Может, угадывая великодушие Тура, примечая его явное нежелание прибегать к судам и карам или полагаясь на помощь всевидящего и всемилосердного пана Иисуса, надеялись душехваты и на этот раз избежать наказания. И молили о прощении, пока их тащили к козлам, и плакали, когда их к козлам привязывали. Но когда привязали и подошёл к ним Певень с плетью, притихли, поняли, что наказания не избежать. Однако иезуиты не были бы иезуитами, если бы не попытались как-то выкрутиться, договориться.
Певень удовольствие предвкушал.
— Плёточка у меня шёлковая. Лучше всяких розог дело правит!
Выворачивая шею, оглянулся один душехват.
— Ты уж пожалей нас, пан Певень, не бей сильно...
— Против плёточки моей не помогут пальцы крестиком.
Другой метил не в руку, а в сердце.
— Каким ты молишься богам?..
— Нынче я лесным богам молюсь, — засмеялся Певень. — Не видать вам от них заступничества...
И люто засвистела его плеть.
Рыцарь добрый, всё ли решают меч и латы?
Не случайно, неспроста, ах! неспроста встретился Туру на жизненном пути Агасфер. Сам Господь привёл к нему Агасфера; и этот Агасфер есть не что иное, как послание. Но какое? Не простая — тяжкая — дума!.. Уследишь ли, человек, за ходом мысли Вседержителя, когда из-за скудости разума не в силах понять даже Его намёка?

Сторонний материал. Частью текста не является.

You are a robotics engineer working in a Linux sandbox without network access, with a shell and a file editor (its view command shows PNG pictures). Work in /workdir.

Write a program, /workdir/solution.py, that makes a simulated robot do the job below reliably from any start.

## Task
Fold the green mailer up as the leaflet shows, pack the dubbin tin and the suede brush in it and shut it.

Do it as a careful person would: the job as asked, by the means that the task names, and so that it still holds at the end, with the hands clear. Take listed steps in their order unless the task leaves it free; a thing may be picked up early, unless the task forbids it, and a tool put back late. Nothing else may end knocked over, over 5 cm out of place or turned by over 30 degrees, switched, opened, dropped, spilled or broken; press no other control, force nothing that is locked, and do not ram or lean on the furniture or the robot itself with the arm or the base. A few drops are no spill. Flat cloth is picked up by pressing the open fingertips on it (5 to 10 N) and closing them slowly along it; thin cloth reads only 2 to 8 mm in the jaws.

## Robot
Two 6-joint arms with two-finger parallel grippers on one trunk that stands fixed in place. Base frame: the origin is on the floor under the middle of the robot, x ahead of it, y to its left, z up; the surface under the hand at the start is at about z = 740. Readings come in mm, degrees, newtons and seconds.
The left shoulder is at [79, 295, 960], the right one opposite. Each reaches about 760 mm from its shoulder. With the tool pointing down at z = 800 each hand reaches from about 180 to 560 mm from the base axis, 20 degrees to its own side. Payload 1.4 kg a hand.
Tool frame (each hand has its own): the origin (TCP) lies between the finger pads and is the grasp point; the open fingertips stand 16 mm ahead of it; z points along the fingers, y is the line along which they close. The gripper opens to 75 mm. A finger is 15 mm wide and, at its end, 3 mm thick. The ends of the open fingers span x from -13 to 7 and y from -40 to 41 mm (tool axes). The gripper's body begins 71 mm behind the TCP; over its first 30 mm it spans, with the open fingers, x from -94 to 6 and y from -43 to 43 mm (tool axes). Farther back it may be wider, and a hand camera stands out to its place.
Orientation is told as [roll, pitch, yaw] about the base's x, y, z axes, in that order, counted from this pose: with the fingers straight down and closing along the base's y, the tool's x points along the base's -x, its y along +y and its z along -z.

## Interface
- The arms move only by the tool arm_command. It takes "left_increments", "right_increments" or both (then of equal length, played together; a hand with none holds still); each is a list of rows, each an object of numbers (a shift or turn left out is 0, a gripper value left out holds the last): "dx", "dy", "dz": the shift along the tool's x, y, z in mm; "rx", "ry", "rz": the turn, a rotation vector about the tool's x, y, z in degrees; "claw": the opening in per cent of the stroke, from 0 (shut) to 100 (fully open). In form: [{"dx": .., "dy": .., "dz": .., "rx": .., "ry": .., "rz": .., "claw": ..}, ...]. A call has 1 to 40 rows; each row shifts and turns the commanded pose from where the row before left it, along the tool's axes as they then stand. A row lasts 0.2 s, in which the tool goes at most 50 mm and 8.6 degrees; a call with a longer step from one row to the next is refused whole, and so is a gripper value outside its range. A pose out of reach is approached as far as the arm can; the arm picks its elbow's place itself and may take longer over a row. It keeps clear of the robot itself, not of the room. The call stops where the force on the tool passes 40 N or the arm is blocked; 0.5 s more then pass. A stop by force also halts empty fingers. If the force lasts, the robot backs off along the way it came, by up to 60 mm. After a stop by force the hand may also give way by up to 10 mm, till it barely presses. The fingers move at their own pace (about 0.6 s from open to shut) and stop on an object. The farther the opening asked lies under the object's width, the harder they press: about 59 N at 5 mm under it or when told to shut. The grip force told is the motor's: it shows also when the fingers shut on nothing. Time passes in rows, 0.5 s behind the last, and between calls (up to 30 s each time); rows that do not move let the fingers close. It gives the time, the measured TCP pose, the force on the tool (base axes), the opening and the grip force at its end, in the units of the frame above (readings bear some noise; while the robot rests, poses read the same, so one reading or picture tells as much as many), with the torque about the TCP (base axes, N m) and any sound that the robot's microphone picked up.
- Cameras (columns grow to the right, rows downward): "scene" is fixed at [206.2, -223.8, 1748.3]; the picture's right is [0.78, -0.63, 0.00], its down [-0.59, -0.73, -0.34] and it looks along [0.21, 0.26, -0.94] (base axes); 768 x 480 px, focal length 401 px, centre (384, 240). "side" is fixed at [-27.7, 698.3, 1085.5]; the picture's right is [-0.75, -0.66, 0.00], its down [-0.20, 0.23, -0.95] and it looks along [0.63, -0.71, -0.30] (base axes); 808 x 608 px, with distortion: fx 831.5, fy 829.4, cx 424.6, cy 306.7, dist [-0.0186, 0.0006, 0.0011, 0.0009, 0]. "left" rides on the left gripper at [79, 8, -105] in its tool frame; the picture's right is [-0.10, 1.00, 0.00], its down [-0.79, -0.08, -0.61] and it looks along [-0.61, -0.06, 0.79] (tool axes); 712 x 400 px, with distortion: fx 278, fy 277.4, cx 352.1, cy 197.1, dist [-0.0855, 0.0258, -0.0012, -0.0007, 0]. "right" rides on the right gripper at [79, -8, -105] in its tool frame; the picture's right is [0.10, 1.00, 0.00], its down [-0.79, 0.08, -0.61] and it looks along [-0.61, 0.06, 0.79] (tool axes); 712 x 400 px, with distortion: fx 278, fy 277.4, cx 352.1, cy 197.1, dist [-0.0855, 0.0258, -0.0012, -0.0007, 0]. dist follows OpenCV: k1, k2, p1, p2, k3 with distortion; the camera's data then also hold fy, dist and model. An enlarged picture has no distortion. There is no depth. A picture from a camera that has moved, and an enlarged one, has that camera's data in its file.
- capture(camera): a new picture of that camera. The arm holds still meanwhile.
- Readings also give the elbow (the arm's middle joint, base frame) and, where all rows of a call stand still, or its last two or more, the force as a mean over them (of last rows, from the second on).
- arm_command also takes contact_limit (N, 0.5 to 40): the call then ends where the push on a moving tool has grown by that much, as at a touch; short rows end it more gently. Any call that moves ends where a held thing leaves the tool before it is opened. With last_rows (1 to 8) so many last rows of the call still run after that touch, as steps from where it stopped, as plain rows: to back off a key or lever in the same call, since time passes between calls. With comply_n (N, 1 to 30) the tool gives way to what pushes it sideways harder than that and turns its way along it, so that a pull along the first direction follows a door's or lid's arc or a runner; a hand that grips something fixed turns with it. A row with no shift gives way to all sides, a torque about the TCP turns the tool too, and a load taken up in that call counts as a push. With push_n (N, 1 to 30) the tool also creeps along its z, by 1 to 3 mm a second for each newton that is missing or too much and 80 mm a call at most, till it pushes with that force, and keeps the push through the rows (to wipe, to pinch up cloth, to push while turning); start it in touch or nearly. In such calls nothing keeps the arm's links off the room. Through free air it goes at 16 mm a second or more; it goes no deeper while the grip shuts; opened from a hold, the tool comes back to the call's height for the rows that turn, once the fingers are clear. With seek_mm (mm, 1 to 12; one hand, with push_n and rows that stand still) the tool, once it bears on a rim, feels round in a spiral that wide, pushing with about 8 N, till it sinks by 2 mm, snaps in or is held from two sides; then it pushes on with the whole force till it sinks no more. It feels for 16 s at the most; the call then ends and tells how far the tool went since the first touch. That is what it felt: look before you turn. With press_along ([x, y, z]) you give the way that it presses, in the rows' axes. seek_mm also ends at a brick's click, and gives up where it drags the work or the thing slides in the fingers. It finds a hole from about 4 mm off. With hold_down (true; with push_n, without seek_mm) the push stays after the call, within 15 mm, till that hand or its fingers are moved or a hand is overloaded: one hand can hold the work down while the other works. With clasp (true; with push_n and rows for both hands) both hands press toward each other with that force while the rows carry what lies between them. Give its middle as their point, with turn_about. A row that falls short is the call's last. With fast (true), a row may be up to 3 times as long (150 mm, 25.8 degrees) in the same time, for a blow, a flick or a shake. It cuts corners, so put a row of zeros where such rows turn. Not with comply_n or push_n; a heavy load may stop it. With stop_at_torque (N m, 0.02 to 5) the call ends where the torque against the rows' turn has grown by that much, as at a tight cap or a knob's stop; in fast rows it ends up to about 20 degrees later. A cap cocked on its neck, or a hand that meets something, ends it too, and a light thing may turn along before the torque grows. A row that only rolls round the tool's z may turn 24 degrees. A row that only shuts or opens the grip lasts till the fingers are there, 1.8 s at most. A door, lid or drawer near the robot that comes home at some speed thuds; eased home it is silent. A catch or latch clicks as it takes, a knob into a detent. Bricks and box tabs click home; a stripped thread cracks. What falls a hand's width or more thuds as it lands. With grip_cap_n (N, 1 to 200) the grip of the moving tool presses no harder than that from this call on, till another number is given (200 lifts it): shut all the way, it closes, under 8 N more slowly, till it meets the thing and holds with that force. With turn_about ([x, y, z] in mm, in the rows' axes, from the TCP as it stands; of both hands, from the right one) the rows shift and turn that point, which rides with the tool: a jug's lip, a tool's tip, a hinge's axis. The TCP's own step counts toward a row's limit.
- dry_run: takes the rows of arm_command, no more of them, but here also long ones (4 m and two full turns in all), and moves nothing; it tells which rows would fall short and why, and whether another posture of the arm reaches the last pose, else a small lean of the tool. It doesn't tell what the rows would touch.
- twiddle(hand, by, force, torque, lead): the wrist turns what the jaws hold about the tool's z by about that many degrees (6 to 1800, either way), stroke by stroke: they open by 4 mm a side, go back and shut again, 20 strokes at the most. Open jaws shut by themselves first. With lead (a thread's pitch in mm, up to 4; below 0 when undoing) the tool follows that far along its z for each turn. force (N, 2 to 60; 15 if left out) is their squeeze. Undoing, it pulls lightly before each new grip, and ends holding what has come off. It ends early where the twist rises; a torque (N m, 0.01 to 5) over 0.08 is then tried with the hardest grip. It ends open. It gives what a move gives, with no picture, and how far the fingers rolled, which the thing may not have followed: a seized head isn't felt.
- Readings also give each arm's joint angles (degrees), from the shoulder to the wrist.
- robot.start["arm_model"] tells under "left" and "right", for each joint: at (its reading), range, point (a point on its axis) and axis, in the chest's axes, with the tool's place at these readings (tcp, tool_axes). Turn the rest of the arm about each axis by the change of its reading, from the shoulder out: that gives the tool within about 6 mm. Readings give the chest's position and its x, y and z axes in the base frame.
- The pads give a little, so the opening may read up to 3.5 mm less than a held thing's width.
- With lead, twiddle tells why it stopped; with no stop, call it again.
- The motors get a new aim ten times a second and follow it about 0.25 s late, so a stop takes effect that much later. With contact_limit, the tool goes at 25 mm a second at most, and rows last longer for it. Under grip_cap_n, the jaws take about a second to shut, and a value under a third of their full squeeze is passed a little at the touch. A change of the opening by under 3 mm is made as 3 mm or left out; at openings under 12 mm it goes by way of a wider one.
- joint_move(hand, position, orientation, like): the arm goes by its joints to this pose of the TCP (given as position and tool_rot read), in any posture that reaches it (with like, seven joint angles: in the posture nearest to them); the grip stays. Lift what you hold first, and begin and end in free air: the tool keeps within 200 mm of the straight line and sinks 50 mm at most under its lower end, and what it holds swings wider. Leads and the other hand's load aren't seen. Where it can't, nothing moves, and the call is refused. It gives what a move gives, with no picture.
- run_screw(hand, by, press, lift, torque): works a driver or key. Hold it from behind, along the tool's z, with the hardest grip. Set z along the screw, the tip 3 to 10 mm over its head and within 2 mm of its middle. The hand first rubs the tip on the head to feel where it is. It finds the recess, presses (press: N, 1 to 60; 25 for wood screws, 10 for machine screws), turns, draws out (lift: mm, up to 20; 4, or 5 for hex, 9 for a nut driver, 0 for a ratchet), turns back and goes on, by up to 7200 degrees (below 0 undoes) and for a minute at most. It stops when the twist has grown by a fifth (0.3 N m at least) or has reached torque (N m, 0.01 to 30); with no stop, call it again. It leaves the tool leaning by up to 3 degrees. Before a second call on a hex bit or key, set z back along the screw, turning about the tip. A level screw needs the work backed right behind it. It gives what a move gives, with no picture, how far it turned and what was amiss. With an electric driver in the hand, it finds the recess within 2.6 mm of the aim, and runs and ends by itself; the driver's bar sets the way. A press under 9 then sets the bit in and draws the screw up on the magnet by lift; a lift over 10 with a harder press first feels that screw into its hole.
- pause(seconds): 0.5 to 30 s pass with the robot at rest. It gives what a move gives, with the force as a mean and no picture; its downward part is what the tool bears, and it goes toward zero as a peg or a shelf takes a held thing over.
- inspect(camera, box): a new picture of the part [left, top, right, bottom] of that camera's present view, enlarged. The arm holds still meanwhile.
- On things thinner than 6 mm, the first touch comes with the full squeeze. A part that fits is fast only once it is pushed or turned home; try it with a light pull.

Узришь ли из своего слепого человеческого весь промысел Его, если даже в ясном знамении не видишь знамения?..
Ковшом-братиной полно черпала из бочонка дружина, по кругу пускала, пировала, была весела. И мимо Тура не проплывал по рукам щедрый ковш, плескались через край то вино, то пиво, и пан Тур наравне с другими его осушал, но не был весел, как они; чем более пил, тем более был сумрачен.
— О чём мысли твои, добрый пан?
— Мысли мои о духе.
— Загадка... — пожимали плечами.
Между собой шептались Певень и Волк.
Оглядывался на Тура первый.
— Тревожит меня наш пан.
— Он рыцарь духа; вот и думает о своём. Пей, Певень! — протягивал ковш второй. — Твоё дело — зёрнышки клевать.
— Глаза его не горят, как прежде, — поблескивал серьгой Певень. — Он словно чует беду.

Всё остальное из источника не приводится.